Cathie Wood is known for her success over the long term. That's why so many of us love to follow her lead. Her biggest fund, Ark Innovation ETF, has steadily outperformed the S&P 500 for the past five years, for example. The founder of Ark Invest is particularly on the lookout for innovation and staying power.
In Wood's most recent shopping spree, she bought up shares of two pandemic winners. But here's the best part: These companies are likely to continue to win post pandemic too. So should you follow this star investor into these investments? Let's look at these two companies that Wood loves -- and see whether they make good candidates to add to your portfolio right now.
Pfizer (PFE 0.74%) has been a big pharmaceutical player for years. But only last year did it reach superstardom. The company and partner BioNTech became the first to win emergency authorization for a coronavirus vaccine. Even better, just this month, the duo scored the first full approval of their vaccine. Some predict the vaccine will be the best-selling pharmaceutical product ever. Pfizer estimates the vaccine will generate more than $33 billion in sales this year alone. Even after sharing vaccine profit with BioNTech, the product still represents a huge contributor to the Pizer story. The company expects vaccine sales to make up 42% of this year's revenue.
And another potential product may truly crown Pfizer as the world's leading coronavirus player. The company is working on a treatment candidate. Pfizer's coronavirus pill would be given for a few days after the first signs of illness. Pfizer has reported positive preclinical data and encouraging safety data from early clinical trials. The company started a phase 2/3 trial in July and expects to report data in the fourth quarter.

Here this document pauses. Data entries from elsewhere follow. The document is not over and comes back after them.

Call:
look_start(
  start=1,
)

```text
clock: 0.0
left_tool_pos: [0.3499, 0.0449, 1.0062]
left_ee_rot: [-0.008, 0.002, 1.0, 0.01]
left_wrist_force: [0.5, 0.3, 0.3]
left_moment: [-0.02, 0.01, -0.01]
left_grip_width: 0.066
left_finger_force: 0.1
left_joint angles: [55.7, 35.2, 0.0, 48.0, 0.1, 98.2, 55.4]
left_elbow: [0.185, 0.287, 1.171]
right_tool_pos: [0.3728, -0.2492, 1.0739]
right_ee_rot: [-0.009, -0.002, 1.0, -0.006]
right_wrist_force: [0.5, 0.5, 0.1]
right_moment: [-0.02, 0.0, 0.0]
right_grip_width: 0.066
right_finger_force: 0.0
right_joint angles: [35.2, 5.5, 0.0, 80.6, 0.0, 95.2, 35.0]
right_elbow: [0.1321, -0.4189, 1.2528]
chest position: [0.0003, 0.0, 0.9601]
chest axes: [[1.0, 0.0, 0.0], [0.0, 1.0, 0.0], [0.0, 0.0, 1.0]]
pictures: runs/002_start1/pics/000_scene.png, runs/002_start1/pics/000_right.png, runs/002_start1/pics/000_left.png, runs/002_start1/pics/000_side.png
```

Experts predict coronavirus vaccination may be annual. So it's likely Pfizer will generate billions of dollars in revenue from the vaccine into the future -- even after the pandemic is over. If Pfizer's treatment candidate is successful, it could become another blockbuster product. Beyond the coronavirus market, the company sells other billion-dollar products such as oncology drug Ibrance and anticoagulant Eliquis.
Pfizer shares have lagged behind biotech vaccine players like BioNTech or rival Moderna.
I don't expect Pfizer to replicate their performance. Pharmaceutical companies usually don't soar on good news or drop drastically on bad news. Their performance tends to be steadier than that of biotech players. But I do expect Pfizer's growing sales and strong profit to make it a stock that will increase over the long term.
Teladoc Health (TDOC -3.40%) offered exactly what the world needed during a pandemic: virtual medical visits. This way, patients could consult with doctors from their armchairs -- and avoid exposure to the coronavirus in a waiting room. And it also offered patients an option if their local doctor's office closed temporarily or reduced hours.
As a result, Teladoc's business surged. The company reported a 98% increase in revenue last year to more than $1 billion and a 156% increase in patient visits.
Now, hearing all of this, you might have one big worry: What will happen after the pandemic is over? We already have a major clue. And it signals good things ahead for Teladoc.
The pandemic continues -- but medical offices have reopened, and people have returned to their routines. And at the same time, Teladoc reported a triple-digit revenue increase in the quarter ended June 30. This is key because the year-earlier comparison period was during the worst of the pandemic. So it shows that even as it becomes easy to return to in-person medical visits, many patients still are opting for Teladoc. The company also lifted full-year revenue guidance.
Analysts predict that growth in telemedicine is here to stay. The global telemedicine market is expected to climb from $79 billion last year to more than $396 billion in 2027, according to Fortune Business Insights.
Teladoc made acquisitions last year to ensure a successful future. The company bought InTouch Health to work more closely with a broad range of hospitals and health systems. And Teladoc's purchase of Livongo added strengths in the management of chronic diseases. More than 20% of Teladoc's chronic care patients today are enrolled in multiple programs. That's up from 6% a year ago.
What about the stock price? Teladoc shares have dropped 27% this year. This is amid concern growth will stagnate post-pandemic. But, as I've mentioned, Teladoc has shown us evidence that isn't likely to happen.
So, should we follow Cathie Wood?
My answer is: yes. Pfizer's and Teladoc's revenue clearly will benefit during the pandemic. But revenue at both companies is on track to continue growing well beyond the crisis. That means long-term investors should see share price weakness today as a great opportunity. An opportunity to get in on companies that have proven themselves during the worst of times -- and are set to show their strengths in better times, too.